Магазин парфюма находился действительно рядом. Но больших флаконов с резкими духами в продаже не поступало. Покупать же дюжину маленьких флаконов накладно. Продавец предлагал Тоцкому, взявшему на себя роль эксперта, все новые и новые образчики. Но Тоцкий забраковывал один за другим. То ему казался запах слишком слабым, то слишком эротическим, то слишком цветочным…
Наконец морока прекратилась: рассвирепевший от проволочки Лапочкин выхватил из рук продавца тот флакон, который еще не попался в руки привередливому ветеринару и, вынув визитку, приказал записать стоимость на свой счет. После чего помощник следователя, подгоняемый стремлением спасти бестолкового журналиста от неминуемой смерти в клетке с гиенами, опрометью кинулся в Зоологический сад. На Тоцкого внимания он уже не обращал.

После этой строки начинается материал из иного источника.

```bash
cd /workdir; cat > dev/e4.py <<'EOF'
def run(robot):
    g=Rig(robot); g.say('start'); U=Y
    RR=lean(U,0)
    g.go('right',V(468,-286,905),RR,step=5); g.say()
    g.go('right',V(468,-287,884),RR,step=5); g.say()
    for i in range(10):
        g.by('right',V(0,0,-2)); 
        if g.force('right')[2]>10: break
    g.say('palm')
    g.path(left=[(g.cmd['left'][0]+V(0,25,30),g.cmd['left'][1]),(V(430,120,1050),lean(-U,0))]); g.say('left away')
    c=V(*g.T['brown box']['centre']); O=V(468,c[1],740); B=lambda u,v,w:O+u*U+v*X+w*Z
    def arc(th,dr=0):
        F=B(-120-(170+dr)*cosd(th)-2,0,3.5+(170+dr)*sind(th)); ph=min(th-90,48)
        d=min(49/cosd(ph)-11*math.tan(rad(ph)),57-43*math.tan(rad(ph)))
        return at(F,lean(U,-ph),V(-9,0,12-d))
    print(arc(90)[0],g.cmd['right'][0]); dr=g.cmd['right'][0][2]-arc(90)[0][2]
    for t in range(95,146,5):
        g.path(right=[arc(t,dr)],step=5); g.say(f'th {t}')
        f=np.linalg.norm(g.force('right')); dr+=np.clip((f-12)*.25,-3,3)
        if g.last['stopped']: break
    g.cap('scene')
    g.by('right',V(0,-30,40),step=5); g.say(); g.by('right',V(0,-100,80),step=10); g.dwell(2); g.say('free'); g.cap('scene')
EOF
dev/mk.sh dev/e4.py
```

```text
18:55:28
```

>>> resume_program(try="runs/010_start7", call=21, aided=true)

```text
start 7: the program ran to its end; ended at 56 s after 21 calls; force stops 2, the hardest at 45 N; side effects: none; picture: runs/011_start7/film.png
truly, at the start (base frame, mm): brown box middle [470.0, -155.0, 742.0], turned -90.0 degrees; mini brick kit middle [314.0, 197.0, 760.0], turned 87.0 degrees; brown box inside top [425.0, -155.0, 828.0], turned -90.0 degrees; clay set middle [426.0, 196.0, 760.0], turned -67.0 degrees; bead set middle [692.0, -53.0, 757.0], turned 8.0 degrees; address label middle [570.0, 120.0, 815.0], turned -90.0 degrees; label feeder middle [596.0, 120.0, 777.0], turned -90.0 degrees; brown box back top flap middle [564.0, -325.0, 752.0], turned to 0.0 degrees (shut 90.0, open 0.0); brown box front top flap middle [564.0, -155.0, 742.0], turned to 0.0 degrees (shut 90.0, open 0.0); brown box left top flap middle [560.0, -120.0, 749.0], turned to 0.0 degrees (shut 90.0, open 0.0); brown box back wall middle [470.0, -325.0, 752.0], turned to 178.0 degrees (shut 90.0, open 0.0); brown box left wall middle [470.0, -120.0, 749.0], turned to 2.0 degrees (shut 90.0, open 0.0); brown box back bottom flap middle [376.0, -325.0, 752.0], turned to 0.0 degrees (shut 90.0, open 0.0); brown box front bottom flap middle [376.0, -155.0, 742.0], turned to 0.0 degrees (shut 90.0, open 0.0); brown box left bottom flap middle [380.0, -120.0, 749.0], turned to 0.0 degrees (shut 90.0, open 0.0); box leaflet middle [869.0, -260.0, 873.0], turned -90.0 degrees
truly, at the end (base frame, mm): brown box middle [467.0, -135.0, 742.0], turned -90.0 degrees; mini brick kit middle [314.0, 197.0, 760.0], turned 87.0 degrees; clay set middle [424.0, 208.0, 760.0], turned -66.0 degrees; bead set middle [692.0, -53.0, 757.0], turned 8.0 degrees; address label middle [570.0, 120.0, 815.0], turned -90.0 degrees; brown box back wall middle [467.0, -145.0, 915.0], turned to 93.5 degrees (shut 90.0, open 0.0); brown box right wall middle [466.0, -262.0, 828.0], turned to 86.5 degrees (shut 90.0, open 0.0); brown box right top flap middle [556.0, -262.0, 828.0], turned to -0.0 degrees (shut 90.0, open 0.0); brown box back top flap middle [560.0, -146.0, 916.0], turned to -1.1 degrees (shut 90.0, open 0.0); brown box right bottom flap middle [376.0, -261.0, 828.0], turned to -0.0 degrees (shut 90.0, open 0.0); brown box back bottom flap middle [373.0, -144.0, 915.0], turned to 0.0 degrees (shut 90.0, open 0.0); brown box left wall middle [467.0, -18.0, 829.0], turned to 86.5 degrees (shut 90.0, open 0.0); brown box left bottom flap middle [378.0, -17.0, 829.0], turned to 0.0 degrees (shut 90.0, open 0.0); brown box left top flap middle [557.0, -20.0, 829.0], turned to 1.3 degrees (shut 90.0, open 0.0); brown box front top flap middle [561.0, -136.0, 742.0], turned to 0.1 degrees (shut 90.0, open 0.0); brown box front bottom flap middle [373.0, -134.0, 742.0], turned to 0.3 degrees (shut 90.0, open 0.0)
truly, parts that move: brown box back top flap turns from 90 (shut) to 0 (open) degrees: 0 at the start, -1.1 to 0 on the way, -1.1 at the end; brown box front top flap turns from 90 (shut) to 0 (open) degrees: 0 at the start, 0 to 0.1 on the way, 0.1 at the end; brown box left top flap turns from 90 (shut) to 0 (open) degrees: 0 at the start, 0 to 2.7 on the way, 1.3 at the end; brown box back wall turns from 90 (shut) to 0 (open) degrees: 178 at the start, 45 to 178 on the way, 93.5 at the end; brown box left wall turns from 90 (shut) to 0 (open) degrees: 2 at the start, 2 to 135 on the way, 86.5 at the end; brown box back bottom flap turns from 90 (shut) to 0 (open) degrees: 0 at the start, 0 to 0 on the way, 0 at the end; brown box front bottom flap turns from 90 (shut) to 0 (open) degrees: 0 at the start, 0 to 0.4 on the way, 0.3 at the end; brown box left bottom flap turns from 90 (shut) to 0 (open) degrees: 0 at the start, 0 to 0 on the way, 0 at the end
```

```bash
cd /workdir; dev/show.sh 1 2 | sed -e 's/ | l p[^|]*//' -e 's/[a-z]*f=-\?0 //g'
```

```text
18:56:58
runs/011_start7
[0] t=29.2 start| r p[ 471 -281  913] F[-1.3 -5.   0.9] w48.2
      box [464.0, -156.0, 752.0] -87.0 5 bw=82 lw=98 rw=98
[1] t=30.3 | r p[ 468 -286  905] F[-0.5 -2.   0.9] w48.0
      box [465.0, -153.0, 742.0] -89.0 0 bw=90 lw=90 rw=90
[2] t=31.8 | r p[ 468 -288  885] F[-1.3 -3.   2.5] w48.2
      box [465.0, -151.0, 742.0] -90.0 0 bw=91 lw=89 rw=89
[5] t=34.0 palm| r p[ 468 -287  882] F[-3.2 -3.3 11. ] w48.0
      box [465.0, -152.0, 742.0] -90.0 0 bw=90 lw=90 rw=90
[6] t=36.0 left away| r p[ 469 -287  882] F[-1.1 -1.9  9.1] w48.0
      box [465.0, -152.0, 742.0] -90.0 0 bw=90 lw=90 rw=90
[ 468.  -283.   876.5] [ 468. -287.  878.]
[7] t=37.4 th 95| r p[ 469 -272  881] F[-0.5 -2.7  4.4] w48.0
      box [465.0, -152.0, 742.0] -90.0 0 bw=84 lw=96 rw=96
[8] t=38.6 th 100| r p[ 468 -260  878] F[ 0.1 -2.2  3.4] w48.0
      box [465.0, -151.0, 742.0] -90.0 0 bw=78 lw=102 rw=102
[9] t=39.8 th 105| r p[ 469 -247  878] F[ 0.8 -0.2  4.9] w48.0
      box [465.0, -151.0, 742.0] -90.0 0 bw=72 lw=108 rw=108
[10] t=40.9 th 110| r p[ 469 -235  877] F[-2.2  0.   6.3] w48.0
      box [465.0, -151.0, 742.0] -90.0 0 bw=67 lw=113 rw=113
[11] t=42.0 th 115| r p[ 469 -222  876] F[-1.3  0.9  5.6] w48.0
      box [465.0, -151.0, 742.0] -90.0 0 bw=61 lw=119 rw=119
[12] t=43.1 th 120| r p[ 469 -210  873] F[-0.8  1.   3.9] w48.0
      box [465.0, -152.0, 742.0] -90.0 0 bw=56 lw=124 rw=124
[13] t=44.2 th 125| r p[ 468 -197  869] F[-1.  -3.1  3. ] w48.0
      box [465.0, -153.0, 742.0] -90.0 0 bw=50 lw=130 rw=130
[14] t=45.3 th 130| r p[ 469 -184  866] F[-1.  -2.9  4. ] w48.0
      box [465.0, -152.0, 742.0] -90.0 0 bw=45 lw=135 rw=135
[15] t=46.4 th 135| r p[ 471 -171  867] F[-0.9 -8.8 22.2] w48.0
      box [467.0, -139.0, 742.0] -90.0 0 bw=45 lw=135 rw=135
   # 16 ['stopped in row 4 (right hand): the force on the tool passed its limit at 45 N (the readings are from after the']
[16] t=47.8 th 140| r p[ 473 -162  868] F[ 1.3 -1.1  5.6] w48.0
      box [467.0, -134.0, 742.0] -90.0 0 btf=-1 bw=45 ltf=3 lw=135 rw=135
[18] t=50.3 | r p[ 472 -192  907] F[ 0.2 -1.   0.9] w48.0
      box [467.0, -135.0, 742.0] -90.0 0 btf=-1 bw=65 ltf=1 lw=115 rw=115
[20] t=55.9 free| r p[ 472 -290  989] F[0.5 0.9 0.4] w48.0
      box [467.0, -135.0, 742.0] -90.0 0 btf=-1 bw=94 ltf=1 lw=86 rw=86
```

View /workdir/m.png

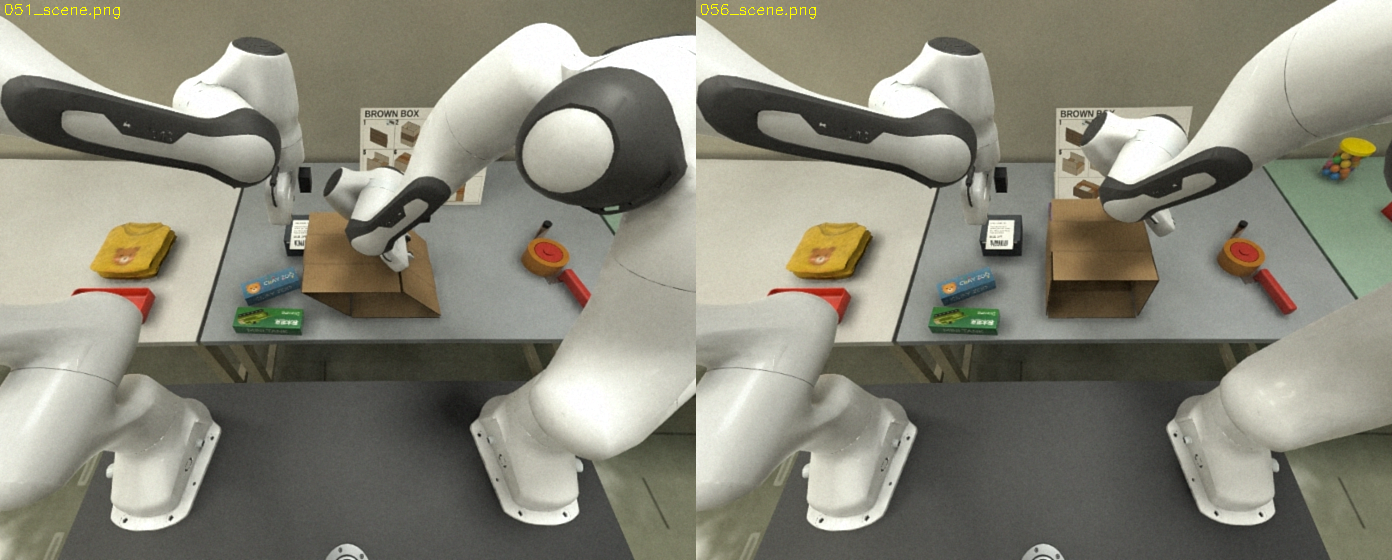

Пулей промчался Лапочкин мимо сторожа к деревянному строению, где висел под потолком, вцепившись в металлическую решетку, переводчик «Флирта» Иван Платонов. Но в вонючем коридоре спасатель остановился и попятился: в нос ему шибанула смесь острых звериных запахов и разъедающего глаза дыма. Лампочки теперь едва просматривались сквозь густую дымовую завесу. Отовсюду неслись истошные звериные крики и грохот мечущихся по клеткам животных.
Лапочкин ретировался. Как и отчего возник в зверином обиталище пожар, он себе не представлял. Однако было ясно, что помощник следователя опоздал: даже если бедный Платонов спасся от гиен, он непременно задохнулся или погиб в огне. Флакон духов стал бессмыслен: ни гиен обезопасить, ни пожар потушить.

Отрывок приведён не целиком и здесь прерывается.